Presque coup sur coup, Courrier International offre deux éclairages aussi originaux que peu flatteurs sur la Grèce, dans les numéros 862 (du 10 au 16 mai), et 868 (du 21 au 27 juin 2007), sans rapport avec la civilisation hellenistique et le tourisme dans les îles méditerranéennes. Sous la plume même de ses journalistes, on découvre un Etat impuissant, la Grèce comme un prolongement du Tiers-monde au sud de l'Europe. Dans l’article datant du mois de mai – L’évasion fiscale en passant à la caisse – Thanassis Lyrtsogiannis (To Ethnos / Athènes) utilise l’expression métaphorique de sport national pour qualifier la propension de ses concitoyens à escamoter les taxes indirectes, à mentir sur leurs déclarations de revenus, et à corrompre les agents du fisc. Il succombe toutefois à un idiotype que je souhaiterais éviter personnellement : « les contribuables grecs ont pris l’habitude d’essayer par tous les moyens d’échapper au paiement de l’impôt » ; tous ? L’envie de se soustraire à l’impôt n’est-elle pas au contraire particulièrement répandue ? J’opterai un peu plus tard pour un angle d’attaque plus satisfaisant mais délaissé par le journaliste : la tricherie à l’impôt ne serait-elle pas plus facile en Grèce que dans un autre pays européen ? Quel rôle jouent les facteurs géographiques ?

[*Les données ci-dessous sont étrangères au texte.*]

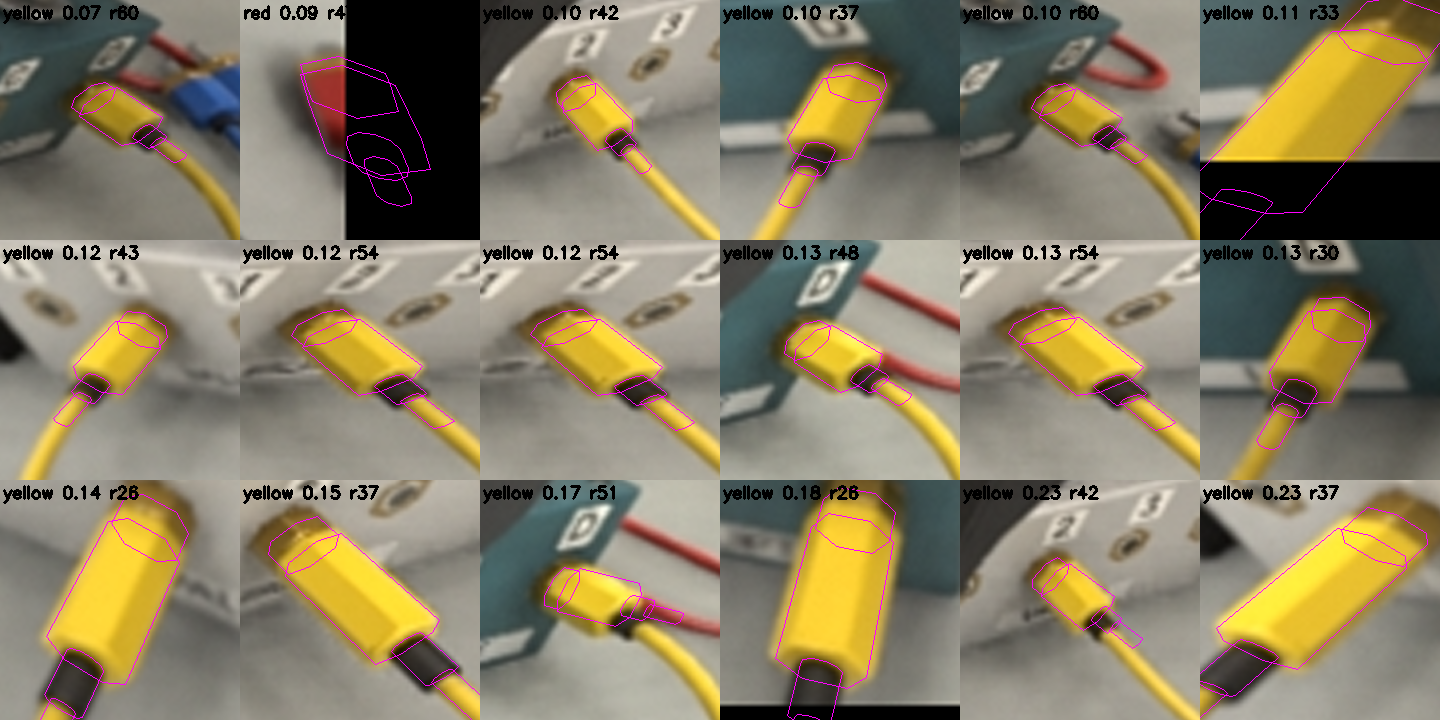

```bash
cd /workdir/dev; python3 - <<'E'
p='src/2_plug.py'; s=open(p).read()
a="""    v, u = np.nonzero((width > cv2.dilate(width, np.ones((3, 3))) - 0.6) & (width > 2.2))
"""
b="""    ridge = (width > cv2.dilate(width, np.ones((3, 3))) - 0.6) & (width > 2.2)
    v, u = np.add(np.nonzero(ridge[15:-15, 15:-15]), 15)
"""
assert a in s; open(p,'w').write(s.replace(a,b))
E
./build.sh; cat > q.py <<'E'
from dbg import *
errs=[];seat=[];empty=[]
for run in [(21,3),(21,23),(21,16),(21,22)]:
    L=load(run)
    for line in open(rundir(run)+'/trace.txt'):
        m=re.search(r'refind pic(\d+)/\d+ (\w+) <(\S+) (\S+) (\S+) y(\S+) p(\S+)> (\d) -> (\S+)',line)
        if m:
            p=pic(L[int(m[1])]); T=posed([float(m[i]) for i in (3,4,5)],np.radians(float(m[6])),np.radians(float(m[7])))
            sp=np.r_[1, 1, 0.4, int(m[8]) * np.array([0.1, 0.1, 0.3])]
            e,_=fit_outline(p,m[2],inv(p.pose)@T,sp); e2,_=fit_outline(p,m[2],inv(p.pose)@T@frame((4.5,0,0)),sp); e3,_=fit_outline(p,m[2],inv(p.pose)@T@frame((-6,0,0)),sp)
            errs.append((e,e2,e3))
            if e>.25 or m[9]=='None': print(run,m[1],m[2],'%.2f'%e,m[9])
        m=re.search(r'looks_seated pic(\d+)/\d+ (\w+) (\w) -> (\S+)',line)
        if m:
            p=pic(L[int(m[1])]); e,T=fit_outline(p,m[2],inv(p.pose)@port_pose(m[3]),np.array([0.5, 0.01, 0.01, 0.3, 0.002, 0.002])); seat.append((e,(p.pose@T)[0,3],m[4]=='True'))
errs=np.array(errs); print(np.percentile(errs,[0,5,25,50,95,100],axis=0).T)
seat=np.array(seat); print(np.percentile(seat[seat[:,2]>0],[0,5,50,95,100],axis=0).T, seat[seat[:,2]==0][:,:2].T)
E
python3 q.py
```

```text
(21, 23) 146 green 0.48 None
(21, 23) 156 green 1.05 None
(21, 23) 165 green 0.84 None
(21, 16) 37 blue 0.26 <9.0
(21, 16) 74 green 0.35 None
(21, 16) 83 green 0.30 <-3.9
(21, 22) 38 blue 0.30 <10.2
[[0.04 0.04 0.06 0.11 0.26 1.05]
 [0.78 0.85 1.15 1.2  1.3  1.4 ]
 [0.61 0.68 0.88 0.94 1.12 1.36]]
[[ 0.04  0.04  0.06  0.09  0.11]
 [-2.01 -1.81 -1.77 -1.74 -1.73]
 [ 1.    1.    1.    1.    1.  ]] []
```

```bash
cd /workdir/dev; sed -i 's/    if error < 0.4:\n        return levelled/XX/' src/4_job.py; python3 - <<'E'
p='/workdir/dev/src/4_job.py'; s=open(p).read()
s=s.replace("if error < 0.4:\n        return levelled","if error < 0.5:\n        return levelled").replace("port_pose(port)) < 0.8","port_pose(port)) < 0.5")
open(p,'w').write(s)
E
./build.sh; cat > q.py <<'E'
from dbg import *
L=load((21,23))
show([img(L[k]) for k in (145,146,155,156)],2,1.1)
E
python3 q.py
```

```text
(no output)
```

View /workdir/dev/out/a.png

Revenons à T. Lyrtsogiannis. « Le salaire minimum plafonnant à 668 euros, il est difficile de refuser un rabais de 15 à 25 % sur un achat quotidien. […] Les vendeurs proposent un rabais de 5 % si le client paie en espèces, et lui proposent une seconde remise – jusqu’à 25 % – s’il ne demande pas de facture. […] L’Etat a donc décidé de réagir et propose, dans un premier temps, une déduction fiscale de 40 % aux particuliers qui demandent une facture pour l’entretien de leur voiture, ou pour des travaux de plomberie, d’électricité ou de peinture. » Au plan de la mécanique financière, l’opération provoque un manque à gagner pour l’Etat grec, et elle décrédibilise indirectement la TVA. Le journaliste cite le chiffre de 15,5 milliards d’euros, sans autre ordre de proportions. Cette somme représente entre un cinquième et un sixième du budget de l’Etat grec évalué à 99,5 milliards de dollars en 2005.

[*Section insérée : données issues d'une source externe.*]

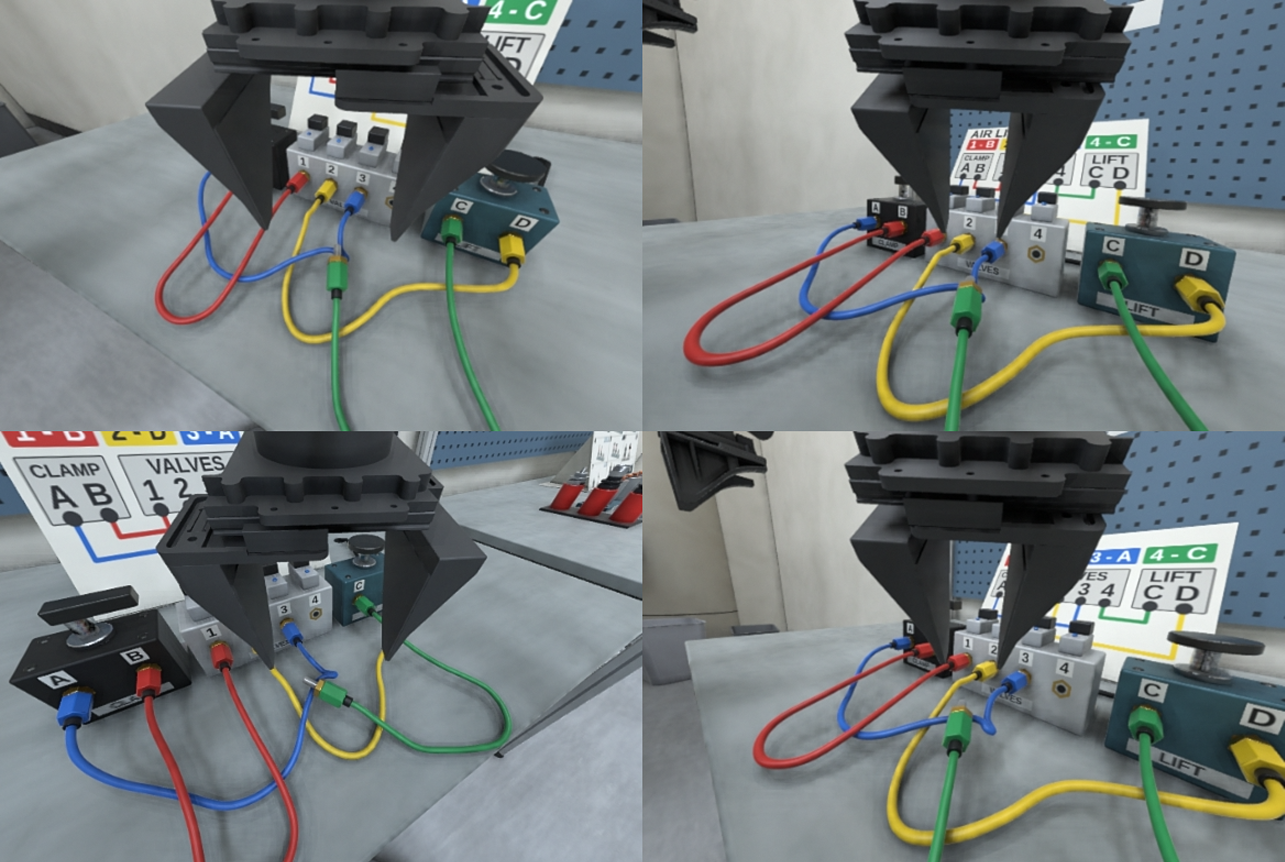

Dans l’article de cette semaine, Ioanna Sotirhou s’inspire quant à elle d’un rapport d’Amnesty International pour traiter du trafic de femmes en pleine expansion dans son pays (Eleftherotypia / Athènes). En l’an 2000, l’Ong chiffre à 90.000 le nombre de clandestines ayant transité ou séjourné en Grèce. Dans un pays comme la France, comptant près de six fois plus d’habitants (61 millions contre 11), cela équivaudrait à un effectif d’environ 500.000 femmes ! La journaliste peste contre les autorités qui choisissent selon elle de minimiser délibérément le problème, reconnaissant « 100 à 200 femmes et enfants victimes », qui légifèrent mal ou en retard et pêchent par laxisme. « Selon les Ong, sur le millier d’arrestations annoncé par la police ces quatre dernières années, seuls dix ou quinze cas ont fait l’objet d’une enquête judiciaire, une seule condamnation définitive a été prononcée et un jugement est actuellement en appel. […] Quatre-vingts pour cent des femmes victimes de trafic sont violées puis envoyées et exploitées dans des bars lugubres où la prostitution est illégale mais permet aux trafiquants de rester loin du regard de la police. » Ionna Sotirhou relate en outre des exactions policières lors de gardes à vues.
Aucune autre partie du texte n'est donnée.